Today’s rapidly growing digital infrastructure demands steadily increasing data rates on all communication platforms.
While optical data transfer is already a standard in the long-haul regime it is still quite rare on the short distance e.g. for chip-to-chip interconnection. Nevertheless, increasing power consumption and strong crosstalk between signal lines imposes limits to conventional electric interconnection technologies also on short length scales. Optical data transfer can overcome these hurdles but technological challenges and expensive integration still impede market penetration of optical interconnects strongly.
Fraunhofer ISC meets the demand for optical data transfer by developing novel core and cladding material systems for conventional optical waveguides. Conventional means here, that core and cladding are fabricated along several subsequent processing steps with UV-lithography. The developed materials are inorganic/organic hybrid polymers (ORMOCER®) that can be tuned to meet application specific requirements and that exhibit extraordinary optical properties and reliability.
3D waveguides written inside optical hybrid polymer (ORMOCER®) using ultrafast laser-based polymerization.

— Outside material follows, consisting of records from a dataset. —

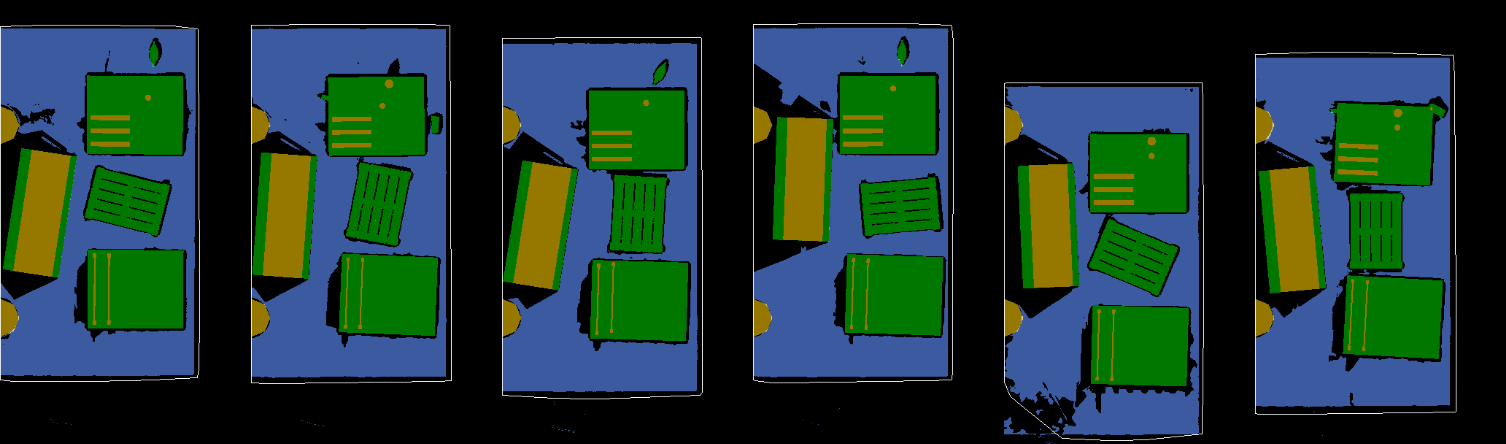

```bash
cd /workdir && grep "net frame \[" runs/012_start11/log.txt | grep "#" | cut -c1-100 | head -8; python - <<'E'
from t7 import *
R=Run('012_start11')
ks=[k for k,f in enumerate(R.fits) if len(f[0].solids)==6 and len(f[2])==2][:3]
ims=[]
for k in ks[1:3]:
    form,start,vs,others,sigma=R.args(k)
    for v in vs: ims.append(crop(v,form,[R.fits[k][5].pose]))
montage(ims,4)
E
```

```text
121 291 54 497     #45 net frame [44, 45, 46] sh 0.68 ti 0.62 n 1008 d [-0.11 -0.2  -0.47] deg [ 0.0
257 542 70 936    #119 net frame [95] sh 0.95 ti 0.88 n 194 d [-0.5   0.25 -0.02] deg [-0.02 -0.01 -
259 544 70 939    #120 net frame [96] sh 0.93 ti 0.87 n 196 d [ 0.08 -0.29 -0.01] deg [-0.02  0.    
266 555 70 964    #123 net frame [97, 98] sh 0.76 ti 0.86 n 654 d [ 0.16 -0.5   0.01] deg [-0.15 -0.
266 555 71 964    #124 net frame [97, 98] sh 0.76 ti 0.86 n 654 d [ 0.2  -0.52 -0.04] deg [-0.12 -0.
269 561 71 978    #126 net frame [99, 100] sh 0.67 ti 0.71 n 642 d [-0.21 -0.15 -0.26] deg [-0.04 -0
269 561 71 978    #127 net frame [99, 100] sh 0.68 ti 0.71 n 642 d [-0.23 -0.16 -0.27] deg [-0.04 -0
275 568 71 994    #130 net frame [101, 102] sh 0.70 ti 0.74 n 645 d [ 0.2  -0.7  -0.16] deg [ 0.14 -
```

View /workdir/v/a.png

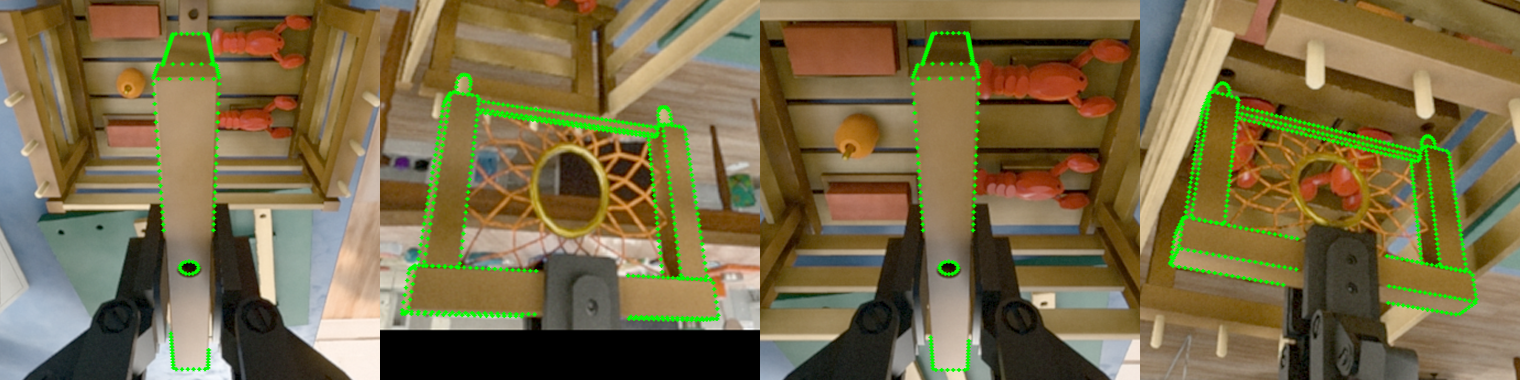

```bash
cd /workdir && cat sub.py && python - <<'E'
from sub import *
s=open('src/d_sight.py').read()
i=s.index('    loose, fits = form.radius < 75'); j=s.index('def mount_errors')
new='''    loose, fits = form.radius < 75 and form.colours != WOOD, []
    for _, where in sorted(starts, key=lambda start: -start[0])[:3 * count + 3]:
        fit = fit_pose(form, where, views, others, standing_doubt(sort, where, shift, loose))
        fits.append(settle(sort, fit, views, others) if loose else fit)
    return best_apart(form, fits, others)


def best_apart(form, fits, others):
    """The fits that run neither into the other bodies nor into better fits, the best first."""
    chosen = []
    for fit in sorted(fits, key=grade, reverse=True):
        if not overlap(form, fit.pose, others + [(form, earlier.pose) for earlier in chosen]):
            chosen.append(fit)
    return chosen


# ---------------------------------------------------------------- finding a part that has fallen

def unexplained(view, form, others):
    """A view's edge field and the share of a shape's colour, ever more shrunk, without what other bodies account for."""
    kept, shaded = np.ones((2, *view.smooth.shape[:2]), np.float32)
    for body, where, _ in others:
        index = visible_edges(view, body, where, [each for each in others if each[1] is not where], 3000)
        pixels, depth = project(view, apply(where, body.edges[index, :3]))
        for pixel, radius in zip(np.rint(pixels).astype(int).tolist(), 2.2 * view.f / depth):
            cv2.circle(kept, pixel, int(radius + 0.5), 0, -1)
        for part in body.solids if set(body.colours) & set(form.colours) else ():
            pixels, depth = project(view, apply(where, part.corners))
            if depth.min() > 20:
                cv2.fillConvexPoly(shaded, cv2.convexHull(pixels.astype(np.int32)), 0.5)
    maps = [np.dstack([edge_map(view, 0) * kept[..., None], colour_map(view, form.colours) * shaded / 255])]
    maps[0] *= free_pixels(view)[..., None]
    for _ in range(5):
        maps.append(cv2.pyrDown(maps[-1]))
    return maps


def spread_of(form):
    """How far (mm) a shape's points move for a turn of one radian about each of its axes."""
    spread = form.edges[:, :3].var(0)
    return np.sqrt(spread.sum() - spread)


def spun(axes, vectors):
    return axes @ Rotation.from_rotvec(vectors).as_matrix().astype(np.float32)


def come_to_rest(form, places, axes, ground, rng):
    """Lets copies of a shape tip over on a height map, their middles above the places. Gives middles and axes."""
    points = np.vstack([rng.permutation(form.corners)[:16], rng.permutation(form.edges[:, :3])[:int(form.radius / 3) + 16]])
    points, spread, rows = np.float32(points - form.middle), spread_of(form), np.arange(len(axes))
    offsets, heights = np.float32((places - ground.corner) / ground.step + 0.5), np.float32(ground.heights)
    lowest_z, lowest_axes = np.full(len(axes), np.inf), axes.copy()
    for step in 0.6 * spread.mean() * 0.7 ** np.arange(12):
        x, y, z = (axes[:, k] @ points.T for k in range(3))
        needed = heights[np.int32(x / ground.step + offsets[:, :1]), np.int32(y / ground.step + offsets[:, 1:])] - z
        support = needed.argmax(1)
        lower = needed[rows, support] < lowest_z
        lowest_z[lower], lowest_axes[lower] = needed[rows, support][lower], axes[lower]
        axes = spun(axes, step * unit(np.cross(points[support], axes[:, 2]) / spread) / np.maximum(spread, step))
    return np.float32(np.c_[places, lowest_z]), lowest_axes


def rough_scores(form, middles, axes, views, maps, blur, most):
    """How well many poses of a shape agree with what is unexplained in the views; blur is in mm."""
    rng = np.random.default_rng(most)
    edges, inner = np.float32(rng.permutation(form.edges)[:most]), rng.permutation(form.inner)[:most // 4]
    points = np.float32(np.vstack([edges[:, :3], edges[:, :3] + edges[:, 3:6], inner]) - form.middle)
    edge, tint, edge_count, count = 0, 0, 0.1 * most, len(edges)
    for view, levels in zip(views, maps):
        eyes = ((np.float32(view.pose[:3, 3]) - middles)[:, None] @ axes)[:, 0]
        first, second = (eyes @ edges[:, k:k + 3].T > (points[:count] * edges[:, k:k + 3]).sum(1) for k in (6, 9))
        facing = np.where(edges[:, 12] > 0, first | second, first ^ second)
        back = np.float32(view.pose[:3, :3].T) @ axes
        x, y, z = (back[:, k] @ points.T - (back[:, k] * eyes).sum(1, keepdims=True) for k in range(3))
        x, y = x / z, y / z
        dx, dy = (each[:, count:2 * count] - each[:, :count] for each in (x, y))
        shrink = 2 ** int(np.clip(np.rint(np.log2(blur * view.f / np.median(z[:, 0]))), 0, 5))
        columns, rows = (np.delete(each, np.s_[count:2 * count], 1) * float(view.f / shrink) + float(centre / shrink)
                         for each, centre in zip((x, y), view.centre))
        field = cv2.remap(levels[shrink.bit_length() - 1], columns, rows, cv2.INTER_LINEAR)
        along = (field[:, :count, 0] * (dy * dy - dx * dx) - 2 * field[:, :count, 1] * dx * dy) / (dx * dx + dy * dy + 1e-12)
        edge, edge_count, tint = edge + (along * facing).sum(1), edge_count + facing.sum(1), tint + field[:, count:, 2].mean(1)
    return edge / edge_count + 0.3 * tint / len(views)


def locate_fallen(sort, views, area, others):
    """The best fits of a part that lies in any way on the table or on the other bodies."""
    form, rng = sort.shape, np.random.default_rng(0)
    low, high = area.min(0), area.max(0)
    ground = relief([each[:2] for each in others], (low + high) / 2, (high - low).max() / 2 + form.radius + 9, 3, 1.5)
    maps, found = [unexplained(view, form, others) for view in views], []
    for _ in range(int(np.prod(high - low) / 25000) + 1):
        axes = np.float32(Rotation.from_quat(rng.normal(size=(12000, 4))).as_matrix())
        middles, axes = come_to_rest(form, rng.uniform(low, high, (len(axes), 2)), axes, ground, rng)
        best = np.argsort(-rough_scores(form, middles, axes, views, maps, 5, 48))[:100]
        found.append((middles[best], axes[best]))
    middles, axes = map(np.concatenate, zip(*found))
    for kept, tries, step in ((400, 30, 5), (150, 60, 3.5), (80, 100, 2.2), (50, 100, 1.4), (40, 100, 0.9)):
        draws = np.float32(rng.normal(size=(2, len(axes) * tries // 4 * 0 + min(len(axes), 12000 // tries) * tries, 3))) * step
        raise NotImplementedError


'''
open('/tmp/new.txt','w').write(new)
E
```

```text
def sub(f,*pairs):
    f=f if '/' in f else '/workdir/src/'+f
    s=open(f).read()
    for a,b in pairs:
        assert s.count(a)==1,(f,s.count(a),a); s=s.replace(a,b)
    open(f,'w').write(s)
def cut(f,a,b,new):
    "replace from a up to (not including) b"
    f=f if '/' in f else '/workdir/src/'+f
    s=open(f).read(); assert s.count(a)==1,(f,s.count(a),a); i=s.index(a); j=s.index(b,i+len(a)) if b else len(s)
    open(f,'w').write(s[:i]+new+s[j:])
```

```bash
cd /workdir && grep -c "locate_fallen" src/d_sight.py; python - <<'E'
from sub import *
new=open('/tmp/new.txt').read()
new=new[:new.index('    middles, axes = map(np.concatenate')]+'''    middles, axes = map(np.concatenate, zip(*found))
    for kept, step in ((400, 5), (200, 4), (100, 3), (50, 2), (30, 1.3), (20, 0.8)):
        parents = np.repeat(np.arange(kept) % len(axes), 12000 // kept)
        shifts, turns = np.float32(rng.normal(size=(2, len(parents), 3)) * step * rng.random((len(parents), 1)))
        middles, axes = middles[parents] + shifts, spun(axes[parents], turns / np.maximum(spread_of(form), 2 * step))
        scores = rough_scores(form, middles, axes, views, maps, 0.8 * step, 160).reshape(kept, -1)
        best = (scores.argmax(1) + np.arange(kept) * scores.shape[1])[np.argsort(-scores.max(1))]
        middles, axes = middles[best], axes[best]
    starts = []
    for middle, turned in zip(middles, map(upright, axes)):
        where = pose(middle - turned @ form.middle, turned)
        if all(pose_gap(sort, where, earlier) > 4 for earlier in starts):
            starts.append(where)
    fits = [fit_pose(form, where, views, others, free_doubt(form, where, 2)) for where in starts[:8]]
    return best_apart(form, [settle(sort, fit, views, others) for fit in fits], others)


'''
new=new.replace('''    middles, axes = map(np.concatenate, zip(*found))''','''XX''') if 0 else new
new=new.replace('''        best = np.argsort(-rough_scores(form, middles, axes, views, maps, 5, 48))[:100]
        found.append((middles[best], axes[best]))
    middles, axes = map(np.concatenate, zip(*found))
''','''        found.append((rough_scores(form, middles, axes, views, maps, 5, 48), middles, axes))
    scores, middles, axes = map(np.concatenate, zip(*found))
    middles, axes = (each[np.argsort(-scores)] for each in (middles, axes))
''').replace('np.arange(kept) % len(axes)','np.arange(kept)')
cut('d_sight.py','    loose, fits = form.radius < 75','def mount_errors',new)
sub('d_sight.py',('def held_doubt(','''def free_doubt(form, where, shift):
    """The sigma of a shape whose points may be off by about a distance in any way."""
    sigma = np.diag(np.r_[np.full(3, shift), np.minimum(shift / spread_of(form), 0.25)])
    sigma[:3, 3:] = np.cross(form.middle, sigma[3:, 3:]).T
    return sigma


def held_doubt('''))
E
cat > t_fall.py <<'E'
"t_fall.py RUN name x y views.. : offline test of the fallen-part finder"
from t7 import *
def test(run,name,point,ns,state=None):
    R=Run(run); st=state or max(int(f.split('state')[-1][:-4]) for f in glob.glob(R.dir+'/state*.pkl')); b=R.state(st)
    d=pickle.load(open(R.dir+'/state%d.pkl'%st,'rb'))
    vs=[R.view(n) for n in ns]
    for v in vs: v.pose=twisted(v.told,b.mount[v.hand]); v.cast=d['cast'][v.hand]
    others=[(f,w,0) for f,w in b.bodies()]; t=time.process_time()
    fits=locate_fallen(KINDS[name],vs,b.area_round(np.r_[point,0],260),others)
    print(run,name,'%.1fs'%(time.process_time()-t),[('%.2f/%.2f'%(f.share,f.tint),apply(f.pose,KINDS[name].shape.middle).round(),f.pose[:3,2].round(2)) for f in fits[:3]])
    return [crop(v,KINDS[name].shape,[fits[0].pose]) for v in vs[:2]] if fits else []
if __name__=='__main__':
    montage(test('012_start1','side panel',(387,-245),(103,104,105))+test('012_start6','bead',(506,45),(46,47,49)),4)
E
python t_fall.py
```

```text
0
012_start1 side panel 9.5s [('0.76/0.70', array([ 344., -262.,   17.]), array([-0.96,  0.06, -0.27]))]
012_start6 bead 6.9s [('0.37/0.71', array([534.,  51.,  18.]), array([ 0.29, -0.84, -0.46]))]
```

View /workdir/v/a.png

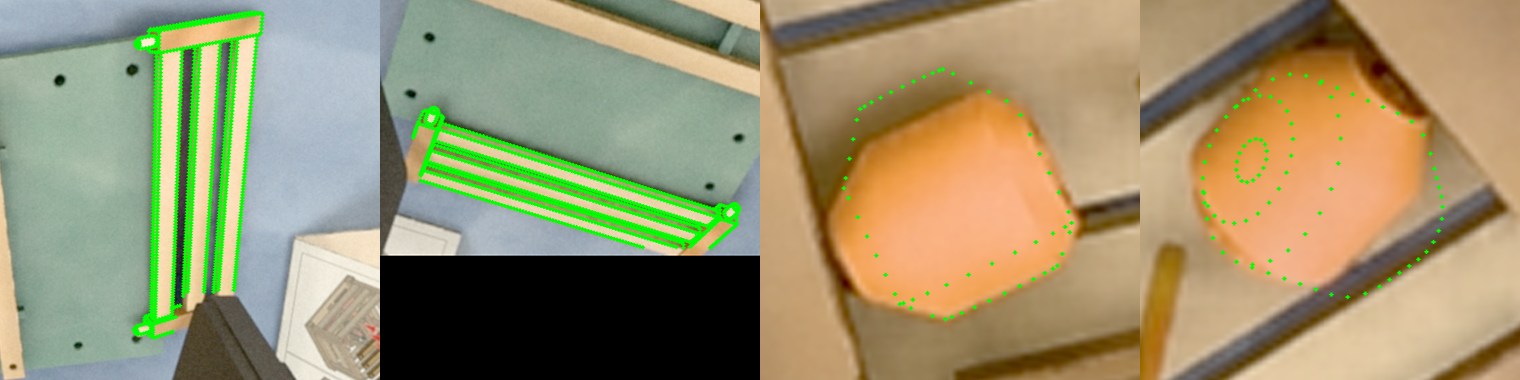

In addition, Fraunhofer ISC develops the materials and the technology for 3D optical interconnects fabricated by ultrashort laser processing. In this process, the waveguide is written along arbitrary trajectories in 3D space to create an optical link between two optoelectronic components, e.g. a VCSEL and a photodiode. This process can be carried out after the assembly of the optical components - hence, no tight tolerances for the assembly. Moreover, the number of processing steps is reduced significantly compared to processing with UV-lithography. This approach has received SPIE’s Green Photonics Award in 2013.